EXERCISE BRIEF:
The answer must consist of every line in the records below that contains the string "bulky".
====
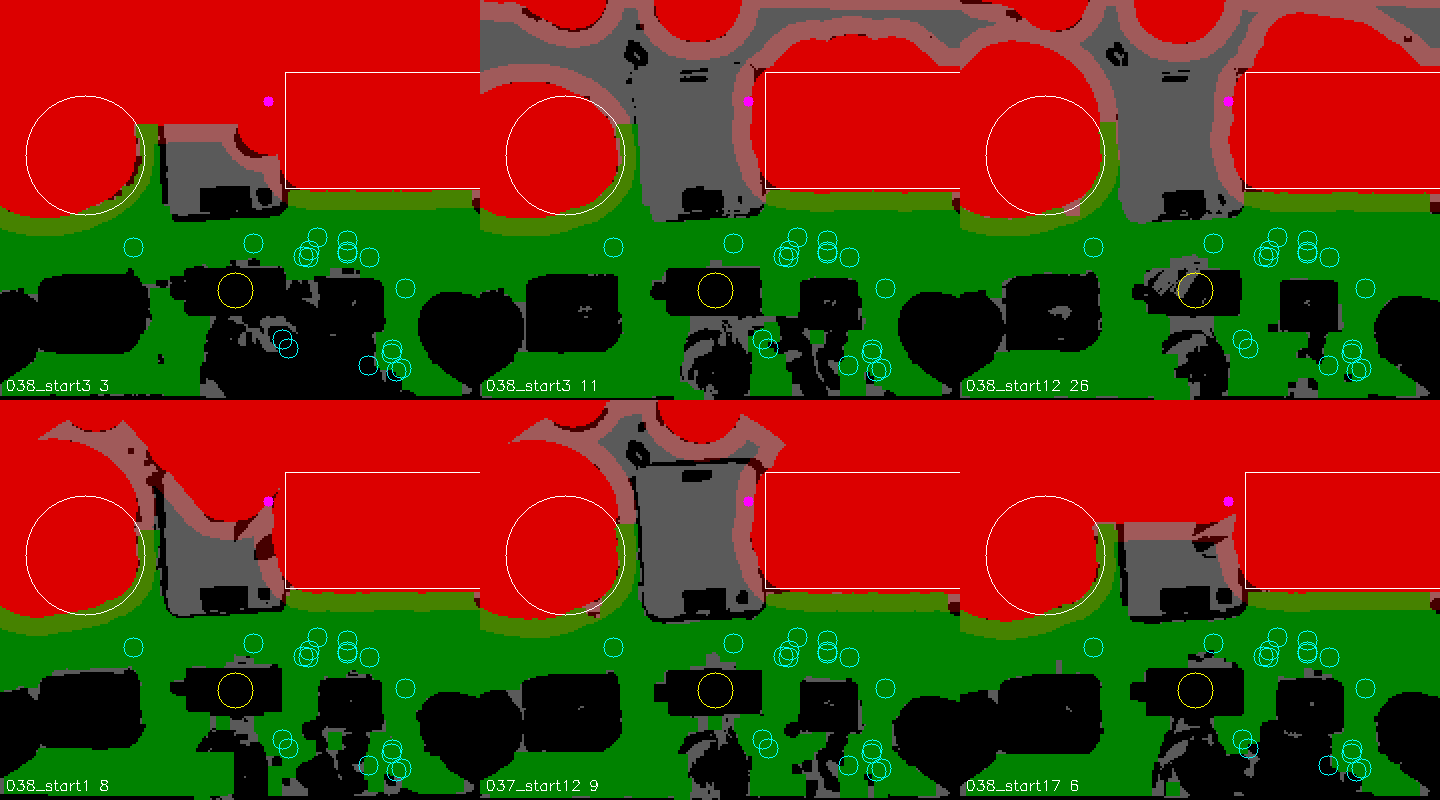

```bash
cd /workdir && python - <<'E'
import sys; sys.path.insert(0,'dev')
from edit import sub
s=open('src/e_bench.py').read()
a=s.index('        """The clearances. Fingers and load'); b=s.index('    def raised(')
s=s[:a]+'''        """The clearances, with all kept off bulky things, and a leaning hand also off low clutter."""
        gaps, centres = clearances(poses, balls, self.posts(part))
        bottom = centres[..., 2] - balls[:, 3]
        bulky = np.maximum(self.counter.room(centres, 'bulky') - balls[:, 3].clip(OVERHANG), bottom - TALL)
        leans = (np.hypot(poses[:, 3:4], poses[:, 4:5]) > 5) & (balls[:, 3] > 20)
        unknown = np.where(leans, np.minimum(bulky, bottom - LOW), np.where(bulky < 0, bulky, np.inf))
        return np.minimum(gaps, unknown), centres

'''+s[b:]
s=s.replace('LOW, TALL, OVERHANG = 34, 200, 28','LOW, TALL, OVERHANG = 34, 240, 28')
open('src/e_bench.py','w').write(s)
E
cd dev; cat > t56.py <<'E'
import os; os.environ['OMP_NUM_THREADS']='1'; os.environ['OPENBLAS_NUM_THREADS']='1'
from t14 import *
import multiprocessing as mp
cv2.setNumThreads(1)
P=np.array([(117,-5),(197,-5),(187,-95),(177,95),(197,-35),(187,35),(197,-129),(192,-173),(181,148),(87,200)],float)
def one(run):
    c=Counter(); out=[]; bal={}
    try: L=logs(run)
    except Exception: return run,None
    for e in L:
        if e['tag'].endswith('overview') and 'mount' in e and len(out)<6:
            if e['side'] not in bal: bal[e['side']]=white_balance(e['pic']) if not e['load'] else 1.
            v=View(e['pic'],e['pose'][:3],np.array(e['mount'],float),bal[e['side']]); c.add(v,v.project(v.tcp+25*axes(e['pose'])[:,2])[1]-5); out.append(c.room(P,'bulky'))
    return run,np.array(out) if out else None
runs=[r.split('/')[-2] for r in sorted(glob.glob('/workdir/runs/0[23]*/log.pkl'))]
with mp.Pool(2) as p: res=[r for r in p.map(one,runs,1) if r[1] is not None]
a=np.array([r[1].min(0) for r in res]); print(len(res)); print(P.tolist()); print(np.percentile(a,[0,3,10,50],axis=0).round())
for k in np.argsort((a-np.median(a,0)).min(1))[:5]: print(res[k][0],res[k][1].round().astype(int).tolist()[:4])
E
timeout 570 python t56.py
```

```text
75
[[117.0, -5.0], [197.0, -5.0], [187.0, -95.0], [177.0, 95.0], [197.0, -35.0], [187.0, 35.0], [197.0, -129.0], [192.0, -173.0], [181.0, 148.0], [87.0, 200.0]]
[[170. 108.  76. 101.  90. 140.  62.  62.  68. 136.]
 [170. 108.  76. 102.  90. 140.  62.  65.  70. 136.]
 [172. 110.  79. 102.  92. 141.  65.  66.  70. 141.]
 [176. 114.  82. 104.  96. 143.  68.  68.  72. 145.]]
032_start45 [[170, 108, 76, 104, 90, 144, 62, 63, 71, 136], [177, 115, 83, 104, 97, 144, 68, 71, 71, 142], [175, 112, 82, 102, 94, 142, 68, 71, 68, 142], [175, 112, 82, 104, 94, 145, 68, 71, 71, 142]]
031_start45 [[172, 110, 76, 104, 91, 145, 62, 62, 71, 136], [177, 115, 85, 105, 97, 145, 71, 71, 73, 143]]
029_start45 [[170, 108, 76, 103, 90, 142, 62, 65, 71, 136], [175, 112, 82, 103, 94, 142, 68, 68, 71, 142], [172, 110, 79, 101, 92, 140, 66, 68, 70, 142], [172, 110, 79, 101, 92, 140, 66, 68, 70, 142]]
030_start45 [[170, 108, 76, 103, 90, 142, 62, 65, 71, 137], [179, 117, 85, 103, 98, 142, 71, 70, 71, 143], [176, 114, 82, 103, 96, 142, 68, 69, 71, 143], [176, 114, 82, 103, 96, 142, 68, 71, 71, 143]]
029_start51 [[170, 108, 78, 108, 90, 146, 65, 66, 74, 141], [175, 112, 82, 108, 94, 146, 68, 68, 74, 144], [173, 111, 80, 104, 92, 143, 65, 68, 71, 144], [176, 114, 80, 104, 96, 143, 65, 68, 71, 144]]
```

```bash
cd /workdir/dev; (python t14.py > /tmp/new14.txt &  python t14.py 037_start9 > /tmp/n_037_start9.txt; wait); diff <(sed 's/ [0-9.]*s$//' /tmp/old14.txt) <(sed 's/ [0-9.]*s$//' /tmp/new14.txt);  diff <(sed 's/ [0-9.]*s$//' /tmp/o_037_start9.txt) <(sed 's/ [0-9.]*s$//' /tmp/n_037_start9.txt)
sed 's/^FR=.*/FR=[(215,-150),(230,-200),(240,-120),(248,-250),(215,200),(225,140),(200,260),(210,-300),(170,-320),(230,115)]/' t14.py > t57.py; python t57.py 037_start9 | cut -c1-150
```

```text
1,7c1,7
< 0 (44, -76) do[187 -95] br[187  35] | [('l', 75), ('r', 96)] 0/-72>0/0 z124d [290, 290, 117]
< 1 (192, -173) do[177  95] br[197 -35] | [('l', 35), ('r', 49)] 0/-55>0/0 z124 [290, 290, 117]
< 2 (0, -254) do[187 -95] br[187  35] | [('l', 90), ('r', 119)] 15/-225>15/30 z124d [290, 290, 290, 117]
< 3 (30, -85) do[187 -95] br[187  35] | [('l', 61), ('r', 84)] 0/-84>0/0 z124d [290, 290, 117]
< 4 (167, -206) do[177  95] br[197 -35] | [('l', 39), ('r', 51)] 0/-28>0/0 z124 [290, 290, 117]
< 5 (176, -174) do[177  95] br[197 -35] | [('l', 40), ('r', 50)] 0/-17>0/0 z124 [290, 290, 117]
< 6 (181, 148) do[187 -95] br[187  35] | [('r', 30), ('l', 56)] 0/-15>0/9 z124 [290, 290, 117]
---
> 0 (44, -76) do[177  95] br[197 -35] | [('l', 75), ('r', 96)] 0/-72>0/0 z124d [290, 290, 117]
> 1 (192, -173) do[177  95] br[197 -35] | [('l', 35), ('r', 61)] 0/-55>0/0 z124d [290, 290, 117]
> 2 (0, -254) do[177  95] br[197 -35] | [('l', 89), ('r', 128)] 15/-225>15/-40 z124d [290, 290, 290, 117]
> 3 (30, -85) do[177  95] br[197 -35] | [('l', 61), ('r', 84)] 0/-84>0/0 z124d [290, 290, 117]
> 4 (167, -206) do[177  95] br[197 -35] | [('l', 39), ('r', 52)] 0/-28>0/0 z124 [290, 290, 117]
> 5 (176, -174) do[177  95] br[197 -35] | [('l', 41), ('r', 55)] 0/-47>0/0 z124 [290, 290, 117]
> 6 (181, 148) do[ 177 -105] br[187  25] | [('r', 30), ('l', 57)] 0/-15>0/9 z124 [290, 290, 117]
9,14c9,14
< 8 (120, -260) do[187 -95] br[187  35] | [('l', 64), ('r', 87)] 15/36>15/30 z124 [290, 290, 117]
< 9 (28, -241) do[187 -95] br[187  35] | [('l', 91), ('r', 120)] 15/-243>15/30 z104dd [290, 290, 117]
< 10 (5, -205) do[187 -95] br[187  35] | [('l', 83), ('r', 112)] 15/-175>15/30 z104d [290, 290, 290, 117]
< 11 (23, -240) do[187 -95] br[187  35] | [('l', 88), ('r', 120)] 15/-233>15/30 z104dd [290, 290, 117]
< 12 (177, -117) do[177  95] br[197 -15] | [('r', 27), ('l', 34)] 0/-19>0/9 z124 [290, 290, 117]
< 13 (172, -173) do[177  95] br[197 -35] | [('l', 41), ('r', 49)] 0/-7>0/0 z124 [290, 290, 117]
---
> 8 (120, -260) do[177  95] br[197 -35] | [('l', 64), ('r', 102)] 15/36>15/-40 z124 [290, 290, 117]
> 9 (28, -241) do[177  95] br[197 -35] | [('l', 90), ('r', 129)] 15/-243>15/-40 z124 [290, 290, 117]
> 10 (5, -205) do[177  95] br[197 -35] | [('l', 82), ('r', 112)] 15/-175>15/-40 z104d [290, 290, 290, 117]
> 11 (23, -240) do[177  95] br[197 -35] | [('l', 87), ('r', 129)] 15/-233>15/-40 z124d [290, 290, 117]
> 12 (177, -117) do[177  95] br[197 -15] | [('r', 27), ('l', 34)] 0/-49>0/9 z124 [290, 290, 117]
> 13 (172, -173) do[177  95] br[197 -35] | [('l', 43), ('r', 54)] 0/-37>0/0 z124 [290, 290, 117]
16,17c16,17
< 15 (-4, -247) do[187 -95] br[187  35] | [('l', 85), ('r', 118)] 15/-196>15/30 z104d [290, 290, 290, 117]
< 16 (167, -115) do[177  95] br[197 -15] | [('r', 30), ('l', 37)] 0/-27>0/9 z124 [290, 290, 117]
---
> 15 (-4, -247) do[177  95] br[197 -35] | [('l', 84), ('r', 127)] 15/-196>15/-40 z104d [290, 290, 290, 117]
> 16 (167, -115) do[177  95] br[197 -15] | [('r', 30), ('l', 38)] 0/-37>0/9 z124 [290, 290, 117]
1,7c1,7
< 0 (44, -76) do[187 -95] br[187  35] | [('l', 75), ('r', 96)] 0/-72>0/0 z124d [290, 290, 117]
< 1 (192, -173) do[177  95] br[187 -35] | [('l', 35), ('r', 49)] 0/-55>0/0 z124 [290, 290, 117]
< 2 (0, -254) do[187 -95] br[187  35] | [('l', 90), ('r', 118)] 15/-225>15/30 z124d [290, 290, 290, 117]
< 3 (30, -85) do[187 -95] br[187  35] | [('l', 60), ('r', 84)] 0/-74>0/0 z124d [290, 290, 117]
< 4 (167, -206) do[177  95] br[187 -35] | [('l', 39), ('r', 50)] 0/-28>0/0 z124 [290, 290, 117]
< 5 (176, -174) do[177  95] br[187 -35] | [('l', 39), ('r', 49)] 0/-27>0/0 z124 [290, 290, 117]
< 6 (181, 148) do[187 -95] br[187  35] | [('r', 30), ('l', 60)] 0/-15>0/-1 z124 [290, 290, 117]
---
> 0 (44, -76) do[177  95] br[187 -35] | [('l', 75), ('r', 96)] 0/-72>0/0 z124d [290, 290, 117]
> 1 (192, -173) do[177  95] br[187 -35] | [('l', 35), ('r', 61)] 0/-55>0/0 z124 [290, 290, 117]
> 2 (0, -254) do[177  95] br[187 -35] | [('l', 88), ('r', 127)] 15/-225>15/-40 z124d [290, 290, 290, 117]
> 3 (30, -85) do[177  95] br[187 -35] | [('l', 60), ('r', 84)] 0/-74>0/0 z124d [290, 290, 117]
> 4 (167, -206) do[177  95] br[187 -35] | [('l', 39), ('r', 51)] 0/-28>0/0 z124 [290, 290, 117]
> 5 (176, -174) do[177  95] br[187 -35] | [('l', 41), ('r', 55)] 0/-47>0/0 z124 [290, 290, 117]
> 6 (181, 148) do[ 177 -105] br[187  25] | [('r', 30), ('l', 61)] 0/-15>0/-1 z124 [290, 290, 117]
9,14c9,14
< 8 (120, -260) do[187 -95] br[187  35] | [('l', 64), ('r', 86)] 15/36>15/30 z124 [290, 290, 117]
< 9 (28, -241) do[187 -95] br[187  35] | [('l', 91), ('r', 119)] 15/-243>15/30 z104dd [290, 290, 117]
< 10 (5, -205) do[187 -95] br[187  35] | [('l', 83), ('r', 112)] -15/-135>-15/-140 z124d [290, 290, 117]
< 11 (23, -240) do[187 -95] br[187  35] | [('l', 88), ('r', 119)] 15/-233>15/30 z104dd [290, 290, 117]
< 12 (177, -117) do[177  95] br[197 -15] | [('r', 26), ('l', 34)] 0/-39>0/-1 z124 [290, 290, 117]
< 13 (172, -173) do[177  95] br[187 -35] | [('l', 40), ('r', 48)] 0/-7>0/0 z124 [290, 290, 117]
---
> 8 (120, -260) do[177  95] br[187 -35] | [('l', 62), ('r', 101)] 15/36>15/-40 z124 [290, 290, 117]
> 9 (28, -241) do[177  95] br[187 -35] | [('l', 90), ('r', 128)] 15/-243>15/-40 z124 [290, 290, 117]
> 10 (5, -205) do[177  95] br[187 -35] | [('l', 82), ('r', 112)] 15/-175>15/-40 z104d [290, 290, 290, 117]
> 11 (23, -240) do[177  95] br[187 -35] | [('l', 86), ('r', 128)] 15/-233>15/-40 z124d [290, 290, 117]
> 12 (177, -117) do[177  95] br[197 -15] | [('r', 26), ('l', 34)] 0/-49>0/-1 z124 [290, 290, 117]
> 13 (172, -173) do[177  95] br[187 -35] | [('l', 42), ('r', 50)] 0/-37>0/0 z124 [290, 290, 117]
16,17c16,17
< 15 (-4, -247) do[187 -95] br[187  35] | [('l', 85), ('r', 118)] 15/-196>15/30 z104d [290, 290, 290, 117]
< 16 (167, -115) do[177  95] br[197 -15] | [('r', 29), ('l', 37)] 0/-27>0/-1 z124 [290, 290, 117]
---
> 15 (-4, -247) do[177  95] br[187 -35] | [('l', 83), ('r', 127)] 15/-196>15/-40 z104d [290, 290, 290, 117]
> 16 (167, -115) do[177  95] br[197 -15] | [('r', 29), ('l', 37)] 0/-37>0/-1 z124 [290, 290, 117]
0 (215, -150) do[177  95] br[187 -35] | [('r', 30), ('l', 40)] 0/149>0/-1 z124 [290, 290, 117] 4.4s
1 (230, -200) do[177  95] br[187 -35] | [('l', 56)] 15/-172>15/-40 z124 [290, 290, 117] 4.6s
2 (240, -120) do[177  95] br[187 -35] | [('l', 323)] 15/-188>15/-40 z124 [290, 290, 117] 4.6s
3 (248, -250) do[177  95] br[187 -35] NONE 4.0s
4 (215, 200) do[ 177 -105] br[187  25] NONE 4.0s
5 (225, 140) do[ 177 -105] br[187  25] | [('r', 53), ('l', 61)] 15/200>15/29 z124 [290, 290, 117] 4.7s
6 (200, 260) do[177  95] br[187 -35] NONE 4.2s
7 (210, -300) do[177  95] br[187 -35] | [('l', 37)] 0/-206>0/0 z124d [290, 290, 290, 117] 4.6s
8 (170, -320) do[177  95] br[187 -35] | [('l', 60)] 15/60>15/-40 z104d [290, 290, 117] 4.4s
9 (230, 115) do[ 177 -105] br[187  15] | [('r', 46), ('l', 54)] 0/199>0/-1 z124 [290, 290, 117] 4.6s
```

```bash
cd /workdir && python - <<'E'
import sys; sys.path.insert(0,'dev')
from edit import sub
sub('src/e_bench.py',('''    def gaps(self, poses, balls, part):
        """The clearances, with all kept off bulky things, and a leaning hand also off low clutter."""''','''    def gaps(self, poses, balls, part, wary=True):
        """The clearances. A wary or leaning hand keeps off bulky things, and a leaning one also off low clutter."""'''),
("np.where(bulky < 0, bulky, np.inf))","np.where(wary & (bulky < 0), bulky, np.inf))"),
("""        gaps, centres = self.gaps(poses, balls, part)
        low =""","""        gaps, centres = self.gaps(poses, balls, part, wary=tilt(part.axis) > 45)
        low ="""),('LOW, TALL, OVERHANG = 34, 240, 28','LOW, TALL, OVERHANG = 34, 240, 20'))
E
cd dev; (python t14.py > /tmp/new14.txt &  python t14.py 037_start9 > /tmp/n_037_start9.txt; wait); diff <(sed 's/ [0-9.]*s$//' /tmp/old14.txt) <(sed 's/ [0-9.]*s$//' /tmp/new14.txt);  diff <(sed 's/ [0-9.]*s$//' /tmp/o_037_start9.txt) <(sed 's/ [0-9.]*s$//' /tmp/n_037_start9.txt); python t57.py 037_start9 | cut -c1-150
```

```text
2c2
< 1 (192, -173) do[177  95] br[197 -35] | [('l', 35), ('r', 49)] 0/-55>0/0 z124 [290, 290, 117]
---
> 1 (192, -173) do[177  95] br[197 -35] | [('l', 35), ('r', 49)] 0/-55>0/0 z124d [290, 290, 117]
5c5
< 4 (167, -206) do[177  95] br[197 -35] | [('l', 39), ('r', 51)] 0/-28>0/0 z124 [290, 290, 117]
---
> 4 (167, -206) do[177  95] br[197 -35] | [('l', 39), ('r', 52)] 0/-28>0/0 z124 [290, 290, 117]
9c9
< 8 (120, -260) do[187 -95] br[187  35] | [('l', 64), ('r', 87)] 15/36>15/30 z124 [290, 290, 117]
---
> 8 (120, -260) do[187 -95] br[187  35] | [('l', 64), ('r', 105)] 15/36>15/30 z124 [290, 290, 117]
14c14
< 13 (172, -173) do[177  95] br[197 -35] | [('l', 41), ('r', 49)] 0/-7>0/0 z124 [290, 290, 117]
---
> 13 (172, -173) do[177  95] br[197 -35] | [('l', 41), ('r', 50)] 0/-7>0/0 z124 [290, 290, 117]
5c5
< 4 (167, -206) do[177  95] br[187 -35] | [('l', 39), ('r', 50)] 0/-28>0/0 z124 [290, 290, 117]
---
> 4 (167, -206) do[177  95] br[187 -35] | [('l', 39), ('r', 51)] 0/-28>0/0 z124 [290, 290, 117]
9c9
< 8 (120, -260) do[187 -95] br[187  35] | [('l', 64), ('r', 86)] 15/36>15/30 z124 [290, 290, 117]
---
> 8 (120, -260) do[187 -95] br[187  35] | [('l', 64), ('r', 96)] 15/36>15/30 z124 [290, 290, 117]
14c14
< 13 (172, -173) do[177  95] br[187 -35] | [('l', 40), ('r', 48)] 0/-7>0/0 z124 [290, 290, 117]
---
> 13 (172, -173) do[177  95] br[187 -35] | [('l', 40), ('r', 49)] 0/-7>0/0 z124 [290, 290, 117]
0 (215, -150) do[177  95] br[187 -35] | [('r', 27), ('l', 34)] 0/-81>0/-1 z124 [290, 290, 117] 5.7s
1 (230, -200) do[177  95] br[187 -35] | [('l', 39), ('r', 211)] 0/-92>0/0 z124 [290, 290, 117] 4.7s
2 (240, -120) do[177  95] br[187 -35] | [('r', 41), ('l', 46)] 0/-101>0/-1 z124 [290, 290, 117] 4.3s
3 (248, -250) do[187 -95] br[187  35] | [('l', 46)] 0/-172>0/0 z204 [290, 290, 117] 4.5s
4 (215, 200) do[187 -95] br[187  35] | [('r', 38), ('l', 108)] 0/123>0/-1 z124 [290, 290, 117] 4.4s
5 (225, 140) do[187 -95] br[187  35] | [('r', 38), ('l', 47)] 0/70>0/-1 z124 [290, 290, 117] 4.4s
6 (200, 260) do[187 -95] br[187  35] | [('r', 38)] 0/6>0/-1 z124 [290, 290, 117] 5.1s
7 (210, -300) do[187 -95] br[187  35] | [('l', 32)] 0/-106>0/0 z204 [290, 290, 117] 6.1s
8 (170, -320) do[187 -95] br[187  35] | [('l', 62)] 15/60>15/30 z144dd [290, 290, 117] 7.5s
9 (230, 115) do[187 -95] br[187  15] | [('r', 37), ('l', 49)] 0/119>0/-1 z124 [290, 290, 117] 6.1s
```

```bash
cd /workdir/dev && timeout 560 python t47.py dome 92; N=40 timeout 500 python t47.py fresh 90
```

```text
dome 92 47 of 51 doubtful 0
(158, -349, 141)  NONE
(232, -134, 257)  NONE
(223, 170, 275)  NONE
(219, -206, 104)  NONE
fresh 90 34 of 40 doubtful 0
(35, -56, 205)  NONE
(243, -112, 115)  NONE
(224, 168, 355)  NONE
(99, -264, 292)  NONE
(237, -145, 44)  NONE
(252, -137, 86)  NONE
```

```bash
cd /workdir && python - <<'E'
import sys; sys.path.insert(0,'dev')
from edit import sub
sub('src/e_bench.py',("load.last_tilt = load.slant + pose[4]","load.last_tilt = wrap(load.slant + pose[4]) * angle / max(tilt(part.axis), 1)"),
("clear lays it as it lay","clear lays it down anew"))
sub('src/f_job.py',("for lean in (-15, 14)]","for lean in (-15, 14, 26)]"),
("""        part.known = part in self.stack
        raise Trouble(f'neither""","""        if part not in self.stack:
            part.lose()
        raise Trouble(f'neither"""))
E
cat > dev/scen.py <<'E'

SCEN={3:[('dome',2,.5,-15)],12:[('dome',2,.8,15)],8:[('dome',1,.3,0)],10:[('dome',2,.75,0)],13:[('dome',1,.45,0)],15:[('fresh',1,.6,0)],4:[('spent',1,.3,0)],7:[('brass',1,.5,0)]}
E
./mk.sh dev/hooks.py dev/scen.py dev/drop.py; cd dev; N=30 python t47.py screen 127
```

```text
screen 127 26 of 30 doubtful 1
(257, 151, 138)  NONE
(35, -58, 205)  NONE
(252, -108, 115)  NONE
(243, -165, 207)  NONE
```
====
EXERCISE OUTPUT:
s=s[:a]+'''        """The clearances, with all kept off bulky things, and a leaning hand also off low clutter."""
        bulky = np.maximum(self.counter.room(centres, 'bulky') - balls[:, 3].clip(OVERHANG), bottom - TALL)
        unknown = np.where(leans, np.minimum(bulky, bottom - LOW), np.where(bulky < 0, bulky, np.inf))
            v=View(e['pic'],e['pose'][:3],np.array(e['mount'],float),bal[e['side']]); c.add(v,v.project(v.tcp+25*axes(e['pose'])[:,2])[1]-5); out.append(c.room(P,'bulky'))
        """The clearances, with all kept off bulky things, and a leaning hand also off low clutter."""''','''    def gaps(self, poses, balls, part, wary=True):
        """The clearances. A wary or leaning hand keeps off bulky things, and a leaning one also off low clutter."""'''),
("np.where(bulky < 0, bulky, np.inf))","np.where(wary & (bulky < 0), bulky, np.inf))"),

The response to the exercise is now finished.